O ministro da Agricultura, Reinhold Stephanes, negou o rótulo de “pacote” às medidas em estudo no governo, mas admitiu que o BNDES avalia o caso de alguns frigoríficos. “Não há nada de concreto ou específico. O BNDES está fazendo análise de alguns frigoríficos, mas não há discussão de pacote. Pedi para avaliar a situação, até porque [o BNDES] é sócio de alguns deles”, disse. “O governo está aberto a encontrar o melhor caminho, mas não podemos adotar medidas gerais”, defendeu o ministro, que participou de recente reunião com o presidente Lula, no Planalto, em que ficou decidido o apoio oficial ao setor. “Precisa uma discussão mais profunda para ter clareza. Sabemos os reflexos da crise, mas há dúvidas. O setor deve quanto e para quem?”, indagou. “Há divergências dentro da própria Abiec. Cada caso é um caso. Me preocupam os pecuaristas. Este é o meu foco”.

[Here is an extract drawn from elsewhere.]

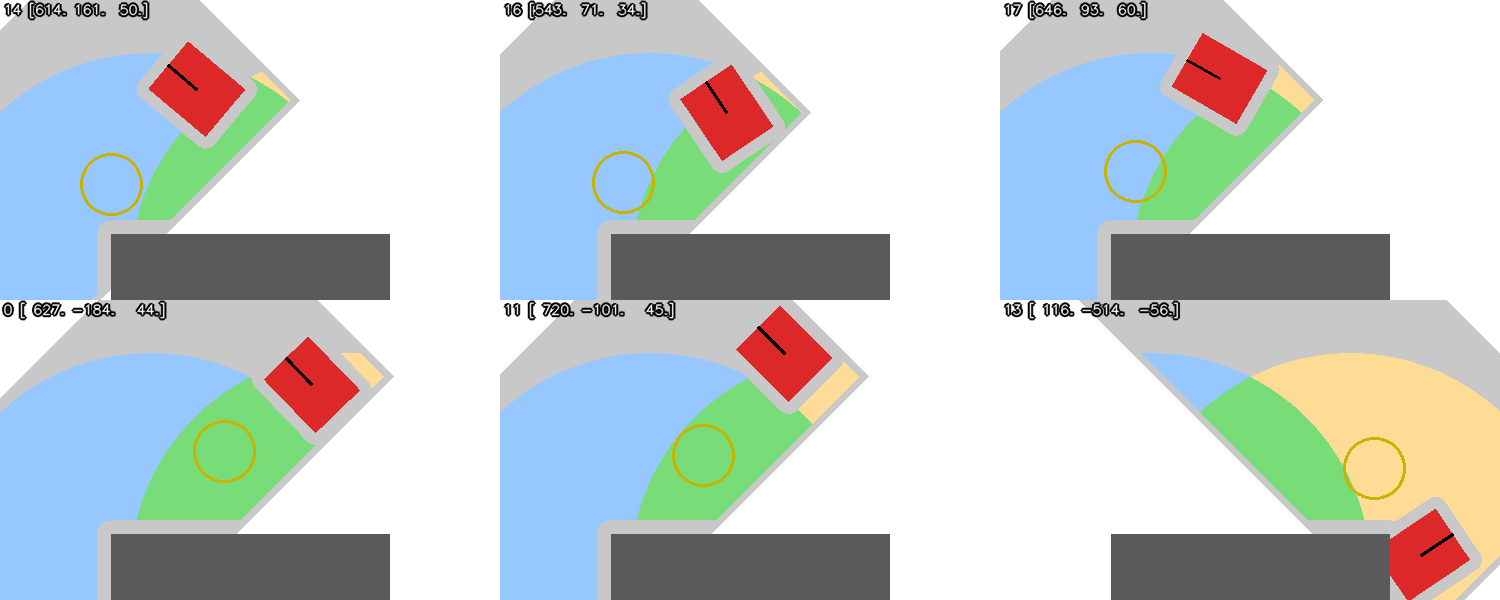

O interesse do governo em auxiliar frigoríficos exportadores para evitar um “efeito cascata” negativo na cadeia, como informou o Valor, desagradou aos frigoríficos de mercado interno. “Vimos com total espanto. Por quê elitizar o crédito e socorrer empresas que cometeram erros estratégicos?”, questionou o presidente da Associação Brasileira de Frigoríficos (Abrafrigo), Péricles Salazar. “Se socorrer grandes, têm que socorrer médios e pequenos”. Ele negocia, com a Abiec, a suspensão da cobrança de 4,5% de PIS-Cofins sobre o faturamento dos frigoríficos nas vendas internas, o que geraria um alívio de R$ 140 milhões aos cofres dessas empresas.